At 5:25 p.m. the 47-story Salomon Brothers (Building 7 of the WTC) suddenly collapsed despite the fact it was not hit by aircraft nor suffered major fire—a rather strange occurrence usually ignored in the official accounts until brought to the attention of the public by independent researchers. Inexplicably, both CNN and the BBC reported the collapse of the building about 30 minutes prior to the incident. BBC reporter Jane Standley on a live broadcast stated the building had collapsed even as it was pictured standing in the New York skyline behind her. About an hour and a half following the collapse of Building 7, disaster relief crews began moving into the area searching for survivors and removing debris.

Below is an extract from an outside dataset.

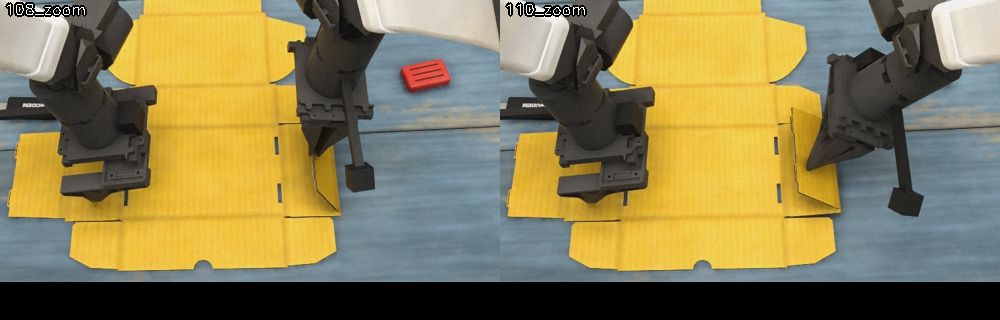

It should be noted that this timeline is not sacrosanct as there are unresolved conflicts between times reported by the Federal Aviation Administration (FAA), North American Aerospace Defense Command (NORAD), The 9/11 Commission Report, and the independent research cited in this book. A 2006 Washington Post article co-authored by the 9/11 Commission's senior counsel John Farmer stated, “Some staff members and commissioners of the Sept. 11 panel concluded that the Pentagon's initial story of how it reacted to the 2001 terrorist attacks may have been part of a deliberate effort to mislead the commission and the public rather than a reflection of the fog of events on that day, according to sources involved in the debate. Suspicion of wrongdoing ran so deep that the 10-member commission, in a secret meeting at the end of its tenure in summer 2004, debated referring the matter to the Justice Department for criminal investigation, according to several commission sources…I was shocked at how different the truth was from the way it was described. The tapes told a radically different story from what had been told to us and the public for two years.…This is not spin. This is not true.”
Only a truly independent inquiry possessing subpoena power will ever be able to resolve these and a myriad of other factual discrepancies. This book provides essential support to such an effort which is still to come.
[Editor's note to researchers: a very detailed timeline information may be found at www.cooperativeresearch.org. Also, for a useful graphic depiction of some of the various 9/11 issues covered in this book, search the Internet for the documentary Loose Change.]